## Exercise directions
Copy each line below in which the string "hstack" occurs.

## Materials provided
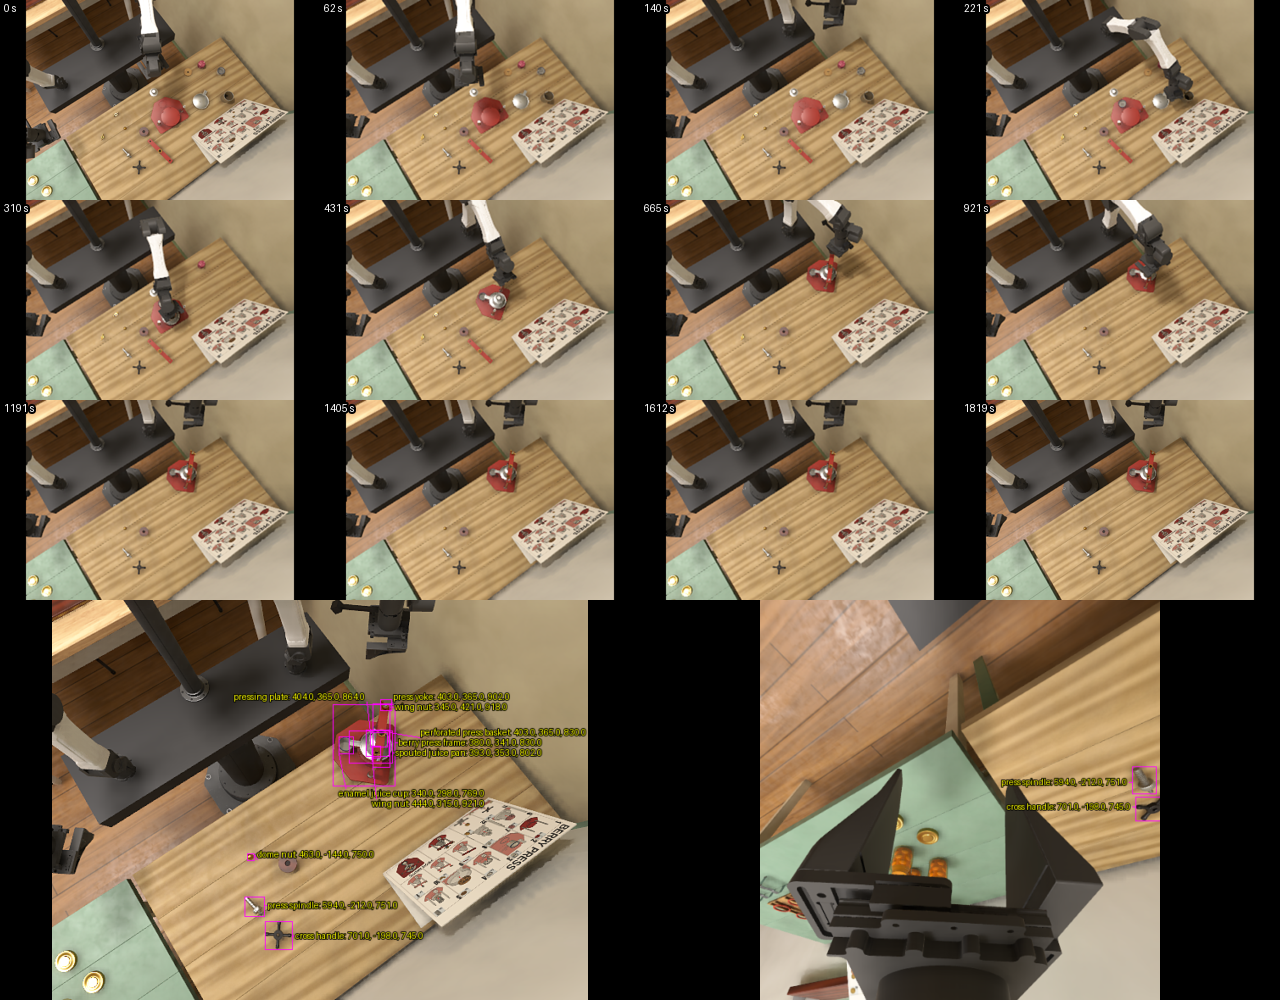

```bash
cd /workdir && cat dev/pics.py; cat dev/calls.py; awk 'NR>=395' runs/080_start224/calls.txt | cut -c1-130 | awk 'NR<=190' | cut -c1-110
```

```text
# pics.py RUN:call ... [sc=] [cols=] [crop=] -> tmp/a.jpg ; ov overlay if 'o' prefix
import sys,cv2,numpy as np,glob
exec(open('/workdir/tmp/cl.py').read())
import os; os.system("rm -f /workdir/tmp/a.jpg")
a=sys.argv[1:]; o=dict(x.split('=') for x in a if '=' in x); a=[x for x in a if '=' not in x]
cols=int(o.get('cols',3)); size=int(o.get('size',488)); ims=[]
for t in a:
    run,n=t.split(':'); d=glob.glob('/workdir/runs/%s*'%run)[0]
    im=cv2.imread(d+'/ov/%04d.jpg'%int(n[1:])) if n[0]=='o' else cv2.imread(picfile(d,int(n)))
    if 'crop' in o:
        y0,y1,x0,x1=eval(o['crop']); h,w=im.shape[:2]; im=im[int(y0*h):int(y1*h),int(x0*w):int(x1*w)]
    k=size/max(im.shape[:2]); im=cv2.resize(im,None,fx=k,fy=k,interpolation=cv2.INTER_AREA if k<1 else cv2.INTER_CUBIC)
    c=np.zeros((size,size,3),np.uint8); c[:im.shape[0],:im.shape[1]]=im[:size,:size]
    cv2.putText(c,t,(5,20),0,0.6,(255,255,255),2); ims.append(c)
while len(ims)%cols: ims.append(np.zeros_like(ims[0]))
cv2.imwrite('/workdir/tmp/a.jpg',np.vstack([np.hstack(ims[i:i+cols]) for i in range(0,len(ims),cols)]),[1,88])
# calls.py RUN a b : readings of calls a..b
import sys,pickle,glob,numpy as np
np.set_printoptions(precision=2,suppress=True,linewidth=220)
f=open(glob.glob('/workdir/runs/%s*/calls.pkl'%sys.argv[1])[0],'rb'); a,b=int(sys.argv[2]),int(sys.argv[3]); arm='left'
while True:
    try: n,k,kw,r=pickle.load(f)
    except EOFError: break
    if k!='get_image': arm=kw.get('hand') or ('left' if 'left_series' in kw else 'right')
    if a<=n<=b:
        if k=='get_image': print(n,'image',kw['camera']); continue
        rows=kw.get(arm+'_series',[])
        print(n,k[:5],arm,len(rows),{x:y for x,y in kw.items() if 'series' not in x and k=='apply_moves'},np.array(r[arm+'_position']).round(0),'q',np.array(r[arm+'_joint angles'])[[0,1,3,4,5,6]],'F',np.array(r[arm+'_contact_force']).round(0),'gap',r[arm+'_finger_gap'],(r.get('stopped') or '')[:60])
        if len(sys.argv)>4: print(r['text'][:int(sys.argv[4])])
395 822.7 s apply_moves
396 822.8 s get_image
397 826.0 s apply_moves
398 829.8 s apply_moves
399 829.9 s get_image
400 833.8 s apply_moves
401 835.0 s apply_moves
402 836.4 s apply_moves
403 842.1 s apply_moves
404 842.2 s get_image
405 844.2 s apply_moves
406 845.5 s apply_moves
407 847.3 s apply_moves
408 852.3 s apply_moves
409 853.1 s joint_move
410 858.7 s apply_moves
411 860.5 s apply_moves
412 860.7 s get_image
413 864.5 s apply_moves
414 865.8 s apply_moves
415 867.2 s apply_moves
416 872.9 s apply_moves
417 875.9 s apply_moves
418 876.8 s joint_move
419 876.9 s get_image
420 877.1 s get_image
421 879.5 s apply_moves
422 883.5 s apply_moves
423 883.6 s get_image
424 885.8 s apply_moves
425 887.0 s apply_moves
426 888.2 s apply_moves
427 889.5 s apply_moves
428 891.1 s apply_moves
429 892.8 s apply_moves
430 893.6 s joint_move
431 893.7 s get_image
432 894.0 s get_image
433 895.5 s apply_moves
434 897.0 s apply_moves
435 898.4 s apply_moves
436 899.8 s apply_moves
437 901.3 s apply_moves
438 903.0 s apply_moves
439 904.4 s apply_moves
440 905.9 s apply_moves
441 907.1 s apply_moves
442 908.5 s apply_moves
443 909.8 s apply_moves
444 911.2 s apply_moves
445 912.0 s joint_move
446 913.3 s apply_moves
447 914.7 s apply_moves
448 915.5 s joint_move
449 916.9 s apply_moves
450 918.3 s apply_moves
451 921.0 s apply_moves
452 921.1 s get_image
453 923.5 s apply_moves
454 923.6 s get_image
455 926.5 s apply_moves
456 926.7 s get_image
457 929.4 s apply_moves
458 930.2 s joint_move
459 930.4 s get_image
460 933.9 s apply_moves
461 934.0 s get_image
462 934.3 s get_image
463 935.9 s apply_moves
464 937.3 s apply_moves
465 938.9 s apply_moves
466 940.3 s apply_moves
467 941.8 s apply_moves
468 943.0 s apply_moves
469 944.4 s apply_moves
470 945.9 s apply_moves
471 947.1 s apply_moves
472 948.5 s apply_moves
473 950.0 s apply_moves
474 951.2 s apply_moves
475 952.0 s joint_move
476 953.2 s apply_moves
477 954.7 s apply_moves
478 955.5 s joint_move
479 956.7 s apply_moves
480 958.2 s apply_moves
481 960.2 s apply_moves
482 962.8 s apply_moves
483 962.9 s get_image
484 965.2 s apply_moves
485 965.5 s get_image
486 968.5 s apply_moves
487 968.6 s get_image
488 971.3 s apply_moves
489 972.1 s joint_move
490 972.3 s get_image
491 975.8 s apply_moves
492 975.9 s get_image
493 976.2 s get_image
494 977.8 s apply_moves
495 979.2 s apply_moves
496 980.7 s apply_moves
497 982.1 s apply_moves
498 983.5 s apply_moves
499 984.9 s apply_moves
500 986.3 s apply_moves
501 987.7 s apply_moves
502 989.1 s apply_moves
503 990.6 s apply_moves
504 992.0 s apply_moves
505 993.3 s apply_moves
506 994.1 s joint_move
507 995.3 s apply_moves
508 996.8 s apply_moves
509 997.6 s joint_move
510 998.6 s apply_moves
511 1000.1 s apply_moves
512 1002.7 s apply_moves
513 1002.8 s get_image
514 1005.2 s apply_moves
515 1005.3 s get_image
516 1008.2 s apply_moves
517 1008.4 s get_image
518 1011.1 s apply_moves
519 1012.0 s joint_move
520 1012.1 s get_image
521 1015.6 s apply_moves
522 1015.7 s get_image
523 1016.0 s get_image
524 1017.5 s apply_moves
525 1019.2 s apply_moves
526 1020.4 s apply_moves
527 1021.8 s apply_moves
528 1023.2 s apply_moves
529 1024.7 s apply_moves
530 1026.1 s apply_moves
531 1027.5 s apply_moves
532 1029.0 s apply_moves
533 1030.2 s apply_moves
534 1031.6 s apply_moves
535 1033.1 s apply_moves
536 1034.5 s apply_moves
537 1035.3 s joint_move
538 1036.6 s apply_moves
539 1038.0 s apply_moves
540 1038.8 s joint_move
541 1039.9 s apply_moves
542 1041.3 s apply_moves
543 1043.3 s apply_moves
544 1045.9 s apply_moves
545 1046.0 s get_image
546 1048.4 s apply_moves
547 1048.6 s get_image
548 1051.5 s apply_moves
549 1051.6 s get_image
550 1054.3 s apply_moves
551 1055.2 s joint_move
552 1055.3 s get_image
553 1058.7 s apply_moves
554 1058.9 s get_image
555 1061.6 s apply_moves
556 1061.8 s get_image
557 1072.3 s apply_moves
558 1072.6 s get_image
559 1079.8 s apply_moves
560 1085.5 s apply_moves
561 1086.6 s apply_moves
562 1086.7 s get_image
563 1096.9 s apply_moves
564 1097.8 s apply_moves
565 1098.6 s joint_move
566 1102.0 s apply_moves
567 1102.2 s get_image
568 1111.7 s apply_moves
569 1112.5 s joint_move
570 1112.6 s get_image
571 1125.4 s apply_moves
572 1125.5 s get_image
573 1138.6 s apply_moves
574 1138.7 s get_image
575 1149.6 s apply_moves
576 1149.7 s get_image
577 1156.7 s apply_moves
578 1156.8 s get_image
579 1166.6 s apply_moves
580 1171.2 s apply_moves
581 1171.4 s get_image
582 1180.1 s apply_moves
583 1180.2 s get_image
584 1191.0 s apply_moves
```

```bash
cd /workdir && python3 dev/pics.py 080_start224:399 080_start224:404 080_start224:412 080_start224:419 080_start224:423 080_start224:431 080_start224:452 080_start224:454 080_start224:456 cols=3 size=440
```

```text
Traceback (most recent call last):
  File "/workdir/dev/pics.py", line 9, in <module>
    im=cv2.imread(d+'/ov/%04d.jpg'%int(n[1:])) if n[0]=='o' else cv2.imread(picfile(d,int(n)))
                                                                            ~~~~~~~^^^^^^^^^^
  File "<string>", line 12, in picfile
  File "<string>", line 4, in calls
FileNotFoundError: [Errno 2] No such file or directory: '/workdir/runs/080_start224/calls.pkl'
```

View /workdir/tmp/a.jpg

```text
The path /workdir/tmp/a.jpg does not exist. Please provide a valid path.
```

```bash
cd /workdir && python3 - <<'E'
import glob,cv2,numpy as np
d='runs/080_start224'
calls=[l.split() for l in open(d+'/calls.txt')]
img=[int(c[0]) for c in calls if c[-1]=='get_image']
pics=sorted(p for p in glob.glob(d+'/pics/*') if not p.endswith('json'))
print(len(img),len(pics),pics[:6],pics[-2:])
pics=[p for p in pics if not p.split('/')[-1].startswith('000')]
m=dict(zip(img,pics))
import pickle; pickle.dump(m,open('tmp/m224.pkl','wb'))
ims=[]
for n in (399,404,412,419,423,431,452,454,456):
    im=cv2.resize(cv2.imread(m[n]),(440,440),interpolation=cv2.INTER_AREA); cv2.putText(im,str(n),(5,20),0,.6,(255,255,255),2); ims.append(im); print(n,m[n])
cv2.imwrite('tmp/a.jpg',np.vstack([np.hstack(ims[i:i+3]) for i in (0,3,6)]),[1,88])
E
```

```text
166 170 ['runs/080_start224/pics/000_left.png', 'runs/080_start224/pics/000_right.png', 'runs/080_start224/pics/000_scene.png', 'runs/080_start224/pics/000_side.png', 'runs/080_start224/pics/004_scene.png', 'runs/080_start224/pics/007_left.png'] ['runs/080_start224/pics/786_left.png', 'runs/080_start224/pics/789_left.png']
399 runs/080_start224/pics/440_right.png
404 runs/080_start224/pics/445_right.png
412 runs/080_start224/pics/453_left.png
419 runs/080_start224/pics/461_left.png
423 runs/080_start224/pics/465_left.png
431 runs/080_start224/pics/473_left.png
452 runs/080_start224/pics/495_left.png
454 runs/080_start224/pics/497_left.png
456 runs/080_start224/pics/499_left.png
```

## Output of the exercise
cv2.imwrite('/workdir/tmp/a.jpg',np.vstack([np.hstack(ims[i:i+cols]) for i in range(0,len(ims),cols)]),[1,88])
cv2.imwrite('tmp/a.jpg',np.vstack([np.hstack(ims[i:i+3]) for i in (0,3,6)]),[1,88])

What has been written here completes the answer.